La puerta estaba abierta. Subió las escaleras, entró en la habitación. El monstruo no
estaba. El perro, brilloso como siempre, reposaba sobre una alfombra. Juancito vio un
cuchillo arriba de la mesada. En un impulso lo agarró y apuñaló al perro. Varias puñaladas.
En eso escuchó pasos y salió corriendo. Esquivó al monstruo y huyó. El hombre no sabía su
dirección, no tenía manera de encontrarlo. Juancito se sintió libre.
A partir de ese día las cosas mejoraron. Su padre volvió y les ayudaba
económicamente. Empezó la escuela y en poco tiempo pudo leer “El manual del guerrero de
la luz”. Su madre vivió unos años más y alcanzó a verlo convertido en un prestigioso
abogado.
Treinta años después de aquel día la televisión transmitía en vivo y en directo la salida
de Juan de los Tribunales porteños. Acababa de ganar un importante juicio que había tenido
al país en vilo.
-Doctor, doctor, ¿qué fue lo que lo hizo dedicarse al derecho, y preocuparse por los temas de
la minoridad?
Juan miró a los ojos a la periodista que le había hecho la pregunta y respiró profundo.

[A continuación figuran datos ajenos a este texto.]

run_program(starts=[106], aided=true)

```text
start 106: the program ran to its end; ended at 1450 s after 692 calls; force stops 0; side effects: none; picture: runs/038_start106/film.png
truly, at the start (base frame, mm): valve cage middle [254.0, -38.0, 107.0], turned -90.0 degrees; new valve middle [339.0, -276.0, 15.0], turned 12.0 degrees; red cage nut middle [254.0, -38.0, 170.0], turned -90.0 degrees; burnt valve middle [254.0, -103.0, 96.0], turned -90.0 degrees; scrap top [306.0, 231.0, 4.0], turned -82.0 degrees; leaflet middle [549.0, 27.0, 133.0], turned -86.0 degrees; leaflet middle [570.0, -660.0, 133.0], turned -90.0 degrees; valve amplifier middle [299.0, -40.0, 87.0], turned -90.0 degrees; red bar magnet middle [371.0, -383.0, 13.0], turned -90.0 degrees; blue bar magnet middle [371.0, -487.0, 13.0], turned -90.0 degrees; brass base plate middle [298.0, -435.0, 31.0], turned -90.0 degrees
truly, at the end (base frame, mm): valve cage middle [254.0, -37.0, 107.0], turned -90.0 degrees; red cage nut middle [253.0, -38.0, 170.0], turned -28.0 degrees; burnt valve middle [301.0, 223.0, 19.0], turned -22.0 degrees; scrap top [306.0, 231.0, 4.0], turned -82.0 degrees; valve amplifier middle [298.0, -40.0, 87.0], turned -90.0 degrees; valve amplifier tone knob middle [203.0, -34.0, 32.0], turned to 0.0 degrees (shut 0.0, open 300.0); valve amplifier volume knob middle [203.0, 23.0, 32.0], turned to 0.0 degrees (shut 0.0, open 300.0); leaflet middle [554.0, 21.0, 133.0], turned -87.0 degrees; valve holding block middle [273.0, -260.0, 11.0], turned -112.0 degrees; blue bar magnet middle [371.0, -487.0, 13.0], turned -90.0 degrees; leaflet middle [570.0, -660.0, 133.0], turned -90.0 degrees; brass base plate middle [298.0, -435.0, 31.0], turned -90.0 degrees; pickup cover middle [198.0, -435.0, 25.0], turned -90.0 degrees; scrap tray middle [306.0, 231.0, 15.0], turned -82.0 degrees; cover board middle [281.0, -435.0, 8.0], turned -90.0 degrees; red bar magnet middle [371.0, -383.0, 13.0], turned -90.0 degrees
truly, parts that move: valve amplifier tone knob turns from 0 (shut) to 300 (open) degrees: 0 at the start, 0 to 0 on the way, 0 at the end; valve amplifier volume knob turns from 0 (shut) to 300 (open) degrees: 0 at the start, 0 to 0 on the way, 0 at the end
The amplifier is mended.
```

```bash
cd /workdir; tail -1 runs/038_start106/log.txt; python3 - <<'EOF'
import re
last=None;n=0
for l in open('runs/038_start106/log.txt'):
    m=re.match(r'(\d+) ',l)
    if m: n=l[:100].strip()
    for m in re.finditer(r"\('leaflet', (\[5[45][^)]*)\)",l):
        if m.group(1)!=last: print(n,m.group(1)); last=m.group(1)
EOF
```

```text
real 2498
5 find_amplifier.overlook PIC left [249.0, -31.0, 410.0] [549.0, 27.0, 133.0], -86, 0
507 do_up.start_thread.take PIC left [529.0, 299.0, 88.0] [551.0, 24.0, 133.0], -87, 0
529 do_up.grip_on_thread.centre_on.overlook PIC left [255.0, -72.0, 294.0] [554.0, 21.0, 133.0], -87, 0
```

-Todo es gracias a una mujer. No sé su nombre, no me lo acuerdo. Cuando cumplí siete años,
ella me dio el día más feliz de mi vida… y me dio ésto que me acompaña siempre.
Sacó del bolsillo de su sacó de hilo a Elephantin y lo mostró a la cámara sin
vergüenza. Ella sonrió a cuatrocientos kilómetros. Ella miraba el noticiero por última vez. Ya
había tomado la decisión. Su marido se había ido, su hijo estaba en Europa construyendo su
destino. Una botella de alcohol y cuarenta pastillas la llevarían al otro lado. De pronto, el
milagro. Ella estaba sola y él la salvó. Ella sintió lo que siempre había deseado: sintió que era
capaz de trasmitir algo, de llegar a alguien. Tiró las pastillas y el alcohol. Era su cumpleaños.
Su vida empezaba a partir de aquel momento.